SINGAPORE – The death knell for the suit has been rung more times than can be counted.

The most recent prediction of its demise happened in the throes of lockdown.

The thinking went that once people got used to the comfort of athleisure, loungewear and other work-from-home attire, the suit – with all its connotations of propriety and old-fashioned formality – would be done for.

How wrong they were.

As people emerge from a two-year dry social spell and their calendars fill up again with places to go and parties to throw, designers seem keyed into a collective feeling that people want glamour. They want to dress up and to look sexy.

What people do not want – against the backdrop of everything that is going on in the world – is frivolity, disposability; the sartorial equivalent of empty calories.

Enter, once again, the suit. Only this time, it is not quite the same old thing people have always known.

All those things that have caused the suit’s popularity to dip in recent years – the stuffiness, the dreariness – have been thrown out the window.

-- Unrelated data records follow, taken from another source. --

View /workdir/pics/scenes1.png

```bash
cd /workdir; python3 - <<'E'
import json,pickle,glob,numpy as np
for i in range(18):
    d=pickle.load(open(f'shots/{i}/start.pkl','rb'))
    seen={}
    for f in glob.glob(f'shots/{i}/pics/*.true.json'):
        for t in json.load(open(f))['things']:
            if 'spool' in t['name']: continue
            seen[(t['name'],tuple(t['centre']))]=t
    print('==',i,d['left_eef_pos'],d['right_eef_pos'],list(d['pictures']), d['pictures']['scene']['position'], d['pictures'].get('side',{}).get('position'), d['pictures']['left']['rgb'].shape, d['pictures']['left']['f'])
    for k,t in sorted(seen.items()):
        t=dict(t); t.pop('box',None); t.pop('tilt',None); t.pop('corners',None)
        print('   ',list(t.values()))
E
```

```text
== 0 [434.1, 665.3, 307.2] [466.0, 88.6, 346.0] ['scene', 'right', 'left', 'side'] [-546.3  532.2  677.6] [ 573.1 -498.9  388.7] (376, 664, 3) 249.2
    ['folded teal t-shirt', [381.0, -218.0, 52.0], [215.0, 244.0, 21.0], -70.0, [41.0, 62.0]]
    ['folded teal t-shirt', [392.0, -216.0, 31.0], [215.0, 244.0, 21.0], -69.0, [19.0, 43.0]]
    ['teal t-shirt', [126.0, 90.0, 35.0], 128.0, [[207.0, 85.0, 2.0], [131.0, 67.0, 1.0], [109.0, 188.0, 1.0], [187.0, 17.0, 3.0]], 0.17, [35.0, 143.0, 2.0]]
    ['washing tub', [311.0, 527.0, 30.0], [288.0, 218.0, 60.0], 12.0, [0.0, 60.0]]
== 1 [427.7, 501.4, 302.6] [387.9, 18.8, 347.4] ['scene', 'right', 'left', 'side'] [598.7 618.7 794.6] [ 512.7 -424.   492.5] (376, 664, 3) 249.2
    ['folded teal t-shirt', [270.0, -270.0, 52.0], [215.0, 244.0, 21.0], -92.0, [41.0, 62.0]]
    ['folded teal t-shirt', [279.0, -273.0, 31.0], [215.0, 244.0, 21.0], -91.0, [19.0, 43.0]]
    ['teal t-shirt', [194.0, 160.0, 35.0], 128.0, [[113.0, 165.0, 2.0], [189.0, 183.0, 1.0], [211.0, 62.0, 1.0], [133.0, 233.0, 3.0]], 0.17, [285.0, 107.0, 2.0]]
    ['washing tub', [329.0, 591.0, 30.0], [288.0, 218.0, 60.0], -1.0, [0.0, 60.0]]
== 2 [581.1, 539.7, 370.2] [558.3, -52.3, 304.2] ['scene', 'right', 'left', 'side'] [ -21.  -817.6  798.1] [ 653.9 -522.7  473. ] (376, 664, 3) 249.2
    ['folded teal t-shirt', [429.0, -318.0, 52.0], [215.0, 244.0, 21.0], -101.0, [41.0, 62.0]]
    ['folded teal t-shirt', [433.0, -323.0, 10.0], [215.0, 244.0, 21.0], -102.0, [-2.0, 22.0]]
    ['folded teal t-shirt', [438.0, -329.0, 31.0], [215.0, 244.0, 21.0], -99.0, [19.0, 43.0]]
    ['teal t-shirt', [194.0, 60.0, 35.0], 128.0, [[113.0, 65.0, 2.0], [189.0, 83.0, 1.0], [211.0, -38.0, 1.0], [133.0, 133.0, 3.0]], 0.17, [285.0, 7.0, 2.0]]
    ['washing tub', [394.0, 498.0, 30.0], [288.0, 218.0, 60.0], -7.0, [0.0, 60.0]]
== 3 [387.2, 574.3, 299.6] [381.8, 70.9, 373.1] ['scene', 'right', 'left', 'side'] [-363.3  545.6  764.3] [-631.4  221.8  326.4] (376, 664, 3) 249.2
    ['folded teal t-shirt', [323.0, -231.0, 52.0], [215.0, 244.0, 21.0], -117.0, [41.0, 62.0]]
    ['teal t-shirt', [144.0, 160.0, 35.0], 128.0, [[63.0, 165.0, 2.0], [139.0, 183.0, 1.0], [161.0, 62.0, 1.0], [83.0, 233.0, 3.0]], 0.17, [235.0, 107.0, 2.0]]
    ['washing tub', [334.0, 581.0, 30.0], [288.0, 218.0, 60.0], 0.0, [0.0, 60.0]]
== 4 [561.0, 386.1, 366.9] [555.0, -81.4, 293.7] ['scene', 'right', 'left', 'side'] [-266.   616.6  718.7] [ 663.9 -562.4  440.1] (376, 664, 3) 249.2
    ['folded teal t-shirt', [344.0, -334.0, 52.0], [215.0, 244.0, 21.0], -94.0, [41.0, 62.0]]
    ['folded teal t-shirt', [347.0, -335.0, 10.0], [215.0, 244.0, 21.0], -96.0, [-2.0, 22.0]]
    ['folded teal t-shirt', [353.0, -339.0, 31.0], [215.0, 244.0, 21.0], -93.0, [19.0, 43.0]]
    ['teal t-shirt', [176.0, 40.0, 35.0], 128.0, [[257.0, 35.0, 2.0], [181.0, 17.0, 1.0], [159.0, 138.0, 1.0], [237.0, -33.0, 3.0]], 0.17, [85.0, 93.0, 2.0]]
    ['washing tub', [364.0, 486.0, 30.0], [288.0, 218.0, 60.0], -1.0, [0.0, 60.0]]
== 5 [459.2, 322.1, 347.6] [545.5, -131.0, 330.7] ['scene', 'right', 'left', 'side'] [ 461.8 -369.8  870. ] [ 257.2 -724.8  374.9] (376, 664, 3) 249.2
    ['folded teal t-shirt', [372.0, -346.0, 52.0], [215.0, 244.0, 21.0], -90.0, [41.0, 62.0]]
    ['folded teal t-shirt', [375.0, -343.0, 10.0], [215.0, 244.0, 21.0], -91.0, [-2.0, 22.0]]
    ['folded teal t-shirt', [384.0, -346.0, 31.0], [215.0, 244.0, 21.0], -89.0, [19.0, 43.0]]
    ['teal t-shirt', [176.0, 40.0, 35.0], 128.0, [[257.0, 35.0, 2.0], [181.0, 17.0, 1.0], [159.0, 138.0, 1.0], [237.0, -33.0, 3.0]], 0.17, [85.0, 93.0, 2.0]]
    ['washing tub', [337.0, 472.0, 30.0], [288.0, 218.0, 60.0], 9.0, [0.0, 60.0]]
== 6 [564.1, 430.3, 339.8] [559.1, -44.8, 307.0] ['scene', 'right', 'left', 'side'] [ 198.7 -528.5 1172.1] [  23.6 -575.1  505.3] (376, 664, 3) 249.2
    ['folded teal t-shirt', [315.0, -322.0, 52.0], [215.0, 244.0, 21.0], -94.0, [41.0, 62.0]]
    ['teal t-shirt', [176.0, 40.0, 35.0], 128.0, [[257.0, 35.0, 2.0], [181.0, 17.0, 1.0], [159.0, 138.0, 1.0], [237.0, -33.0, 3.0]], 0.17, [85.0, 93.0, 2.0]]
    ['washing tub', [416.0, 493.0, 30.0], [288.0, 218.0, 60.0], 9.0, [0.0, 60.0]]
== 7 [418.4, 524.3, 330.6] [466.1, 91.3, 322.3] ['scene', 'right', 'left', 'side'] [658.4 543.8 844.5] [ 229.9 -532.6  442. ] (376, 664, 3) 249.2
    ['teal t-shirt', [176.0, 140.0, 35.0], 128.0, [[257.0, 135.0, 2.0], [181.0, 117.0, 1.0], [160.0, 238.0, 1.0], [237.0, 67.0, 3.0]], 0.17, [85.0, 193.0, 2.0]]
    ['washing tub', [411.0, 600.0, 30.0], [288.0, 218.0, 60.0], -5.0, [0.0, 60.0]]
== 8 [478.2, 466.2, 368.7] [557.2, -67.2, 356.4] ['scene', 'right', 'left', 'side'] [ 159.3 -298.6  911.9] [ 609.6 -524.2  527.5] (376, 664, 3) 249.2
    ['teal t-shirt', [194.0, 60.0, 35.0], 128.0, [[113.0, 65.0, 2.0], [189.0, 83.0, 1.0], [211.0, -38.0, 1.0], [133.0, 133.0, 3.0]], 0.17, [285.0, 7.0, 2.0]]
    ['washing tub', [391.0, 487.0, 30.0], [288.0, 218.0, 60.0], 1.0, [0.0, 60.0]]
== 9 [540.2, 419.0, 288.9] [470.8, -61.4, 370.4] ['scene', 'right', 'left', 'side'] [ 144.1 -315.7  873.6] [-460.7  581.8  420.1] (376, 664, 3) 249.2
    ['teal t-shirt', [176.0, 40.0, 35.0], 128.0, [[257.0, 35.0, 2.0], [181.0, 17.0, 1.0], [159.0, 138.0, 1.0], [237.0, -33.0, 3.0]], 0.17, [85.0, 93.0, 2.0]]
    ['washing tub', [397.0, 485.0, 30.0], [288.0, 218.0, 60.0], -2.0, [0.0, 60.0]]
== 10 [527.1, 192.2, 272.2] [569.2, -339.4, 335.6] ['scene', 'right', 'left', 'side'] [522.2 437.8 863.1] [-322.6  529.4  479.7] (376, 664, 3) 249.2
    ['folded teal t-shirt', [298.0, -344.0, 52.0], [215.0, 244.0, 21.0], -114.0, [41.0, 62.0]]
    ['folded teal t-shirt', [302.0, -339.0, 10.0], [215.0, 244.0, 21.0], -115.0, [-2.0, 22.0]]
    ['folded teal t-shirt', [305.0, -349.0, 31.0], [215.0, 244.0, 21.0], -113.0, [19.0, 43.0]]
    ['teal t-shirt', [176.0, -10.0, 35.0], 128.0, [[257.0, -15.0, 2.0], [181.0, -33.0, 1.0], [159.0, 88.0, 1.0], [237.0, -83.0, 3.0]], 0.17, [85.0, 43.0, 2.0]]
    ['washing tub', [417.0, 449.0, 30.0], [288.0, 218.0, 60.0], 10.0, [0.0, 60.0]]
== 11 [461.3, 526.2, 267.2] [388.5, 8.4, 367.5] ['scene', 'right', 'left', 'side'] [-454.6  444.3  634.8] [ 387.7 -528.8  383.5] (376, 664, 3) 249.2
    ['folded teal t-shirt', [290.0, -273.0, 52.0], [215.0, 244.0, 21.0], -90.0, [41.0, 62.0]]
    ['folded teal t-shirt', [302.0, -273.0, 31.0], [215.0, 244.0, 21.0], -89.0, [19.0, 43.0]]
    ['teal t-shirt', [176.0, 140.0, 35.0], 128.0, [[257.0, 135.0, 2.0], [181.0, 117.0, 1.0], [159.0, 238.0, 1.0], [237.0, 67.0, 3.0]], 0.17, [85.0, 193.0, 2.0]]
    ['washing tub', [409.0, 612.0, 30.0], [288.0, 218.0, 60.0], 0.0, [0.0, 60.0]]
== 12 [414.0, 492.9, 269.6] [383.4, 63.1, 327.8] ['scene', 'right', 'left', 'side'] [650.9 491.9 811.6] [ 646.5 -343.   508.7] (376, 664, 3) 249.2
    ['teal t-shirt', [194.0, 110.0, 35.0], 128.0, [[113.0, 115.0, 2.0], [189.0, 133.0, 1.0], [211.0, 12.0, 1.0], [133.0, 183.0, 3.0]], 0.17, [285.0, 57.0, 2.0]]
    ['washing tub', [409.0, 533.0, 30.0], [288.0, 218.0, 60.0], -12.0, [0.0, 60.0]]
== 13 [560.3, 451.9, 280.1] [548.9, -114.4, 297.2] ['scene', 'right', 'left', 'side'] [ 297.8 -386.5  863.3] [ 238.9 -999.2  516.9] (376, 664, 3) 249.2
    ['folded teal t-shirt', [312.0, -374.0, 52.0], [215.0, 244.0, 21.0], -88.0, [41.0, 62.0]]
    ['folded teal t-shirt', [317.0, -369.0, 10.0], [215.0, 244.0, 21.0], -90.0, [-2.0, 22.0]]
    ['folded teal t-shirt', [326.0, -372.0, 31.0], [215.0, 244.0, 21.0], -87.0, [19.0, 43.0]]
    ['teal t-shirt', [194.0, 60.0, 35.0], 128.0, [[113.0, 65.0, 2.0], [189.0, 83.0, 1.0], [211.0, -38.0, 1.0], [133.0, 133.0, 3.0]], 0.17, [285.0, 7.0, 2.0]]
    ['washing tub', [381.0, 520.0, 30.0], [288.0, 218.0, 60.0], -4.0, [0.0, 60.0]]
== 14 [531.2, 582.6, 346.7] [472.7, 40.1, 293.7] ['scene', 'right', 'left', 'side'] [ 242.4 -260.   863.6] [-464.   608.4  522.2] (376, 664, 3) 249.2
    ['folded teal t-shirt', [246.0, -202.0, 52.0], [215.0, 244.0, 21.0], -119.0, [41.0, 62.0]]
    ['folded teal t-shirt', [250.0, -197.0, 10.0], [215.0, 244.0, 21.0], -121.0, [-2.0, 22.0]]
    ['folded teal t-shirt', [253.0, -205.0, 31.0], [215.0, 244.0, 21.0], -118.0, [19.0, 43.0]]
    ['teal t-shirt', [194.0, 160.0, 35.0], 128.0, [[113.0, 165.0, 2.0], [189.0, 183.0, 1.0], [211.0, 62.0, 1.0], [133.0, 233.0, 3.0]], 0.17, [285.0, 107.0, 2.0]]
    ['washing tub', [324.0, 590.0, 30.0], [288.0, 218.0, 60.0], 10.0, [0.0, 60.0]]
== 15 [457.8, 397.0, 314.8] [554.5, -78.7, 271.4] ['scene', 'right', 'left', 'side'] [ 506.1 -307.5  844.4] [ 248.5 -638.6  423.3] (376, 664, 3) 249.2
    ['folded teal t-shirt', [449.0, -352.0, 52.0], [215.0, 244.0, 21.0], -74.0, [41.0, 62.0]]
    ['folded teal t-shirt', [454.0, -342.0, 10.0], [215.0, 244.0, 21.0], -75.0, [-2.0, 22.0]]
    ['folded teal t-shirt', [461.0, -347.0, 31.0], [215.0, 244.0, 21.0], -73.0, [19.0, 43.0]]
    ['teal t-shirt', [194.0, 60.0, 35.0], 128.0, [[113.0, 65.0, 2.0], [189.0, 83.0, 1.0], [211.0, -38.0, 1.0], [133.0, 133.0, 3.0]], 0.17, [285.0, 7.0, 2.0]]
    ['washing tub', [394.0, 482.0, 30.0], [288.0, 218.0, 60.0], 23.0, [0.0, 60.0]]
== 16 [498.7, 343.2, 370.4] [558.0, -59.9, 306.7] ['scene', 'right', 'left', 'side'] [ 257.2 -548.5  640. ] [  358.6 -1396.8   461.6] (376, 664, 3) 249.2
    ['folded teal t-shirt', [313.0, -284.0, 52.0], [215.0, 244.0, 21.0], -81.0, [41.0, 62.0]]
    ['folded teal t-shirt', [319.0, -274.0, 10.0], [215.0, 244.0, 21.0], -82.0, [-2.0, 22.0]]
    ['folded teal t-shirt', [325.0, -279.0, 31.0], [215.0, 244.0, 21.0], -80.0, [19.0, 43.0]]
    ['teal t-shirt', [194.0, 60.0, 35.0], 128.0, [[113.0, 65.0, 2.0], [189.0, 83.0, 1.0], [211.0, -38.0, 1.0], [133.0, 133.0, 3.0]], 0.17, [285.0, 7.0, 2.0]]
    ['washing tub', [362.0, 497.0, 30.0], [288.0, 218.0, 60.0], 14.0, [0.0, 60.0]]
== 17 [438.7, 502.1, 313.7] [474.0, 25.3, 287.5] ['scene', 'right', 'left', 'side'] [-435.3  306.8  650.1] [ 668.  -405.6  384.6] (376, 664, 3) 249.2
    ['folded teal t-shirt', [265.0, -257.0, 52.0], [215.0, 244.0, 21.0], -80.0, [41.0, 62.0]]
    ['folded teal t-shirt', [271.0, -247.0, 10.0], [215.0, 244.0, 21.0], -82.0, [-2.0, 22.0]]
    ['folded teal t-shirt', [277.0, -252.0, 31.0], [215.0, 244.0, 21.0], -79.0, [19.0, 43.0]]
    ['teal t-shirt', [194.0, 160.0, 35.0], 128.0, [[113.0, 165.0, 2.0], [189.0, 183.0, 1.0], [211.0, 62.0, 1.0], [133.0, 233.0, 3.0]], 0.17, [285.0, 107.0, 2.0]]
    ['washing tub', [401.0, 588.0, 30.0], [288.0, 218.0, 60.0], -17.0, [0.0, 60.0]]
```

The season’s most alluring propositions have a sumptuousness which comes not from fabrication or decoration, but from the way the fabric itself is manipulated.

The focus is on silhouette which, while not reinvented exactly, has certainly been refreshed. The most commanding silhouette feels almost regal – a sense of cloth being sculpted.

Rigour, and then release – strong, wide shoulders that taper into cinched waists and then flow back out into wide, pooling trousers. The effect is one of strength and sensuality, severity and softness, all at once.

Dries Van Noten presented a treatise on glamour with a collection filled with slink, shine and shaggy textures. But one of his most compelling looks was a white suit sans shirt – the jacket fitted, the trousers cut high on the waist with extravagant volume below.

At Prada, Miuccia Prada and Raf Simons redefined the male working uniform. Their powerful take on tailoring was centred on the exaggeration of classical proportions – shoulders built far out and waists taken way in.

Dior Men’s solo collection zoomed in on full-on elegance. 

PHOTO: SHOWBIT

At Dior Men, Kim Jones pivoted from his usual streetwear-formalwear hybrids and artist collaborations for a solo collection that zoomed in on full-on elegance. His starting point was Christian Dior’s iconic, voluptuous Bar jacket and how it can work in the context of a modern, masculine wardrobe.

Like the works of his fellow designers reshaping the suit, Jones’ collection was a masterclass in how, with the right touch, everything old can be new again.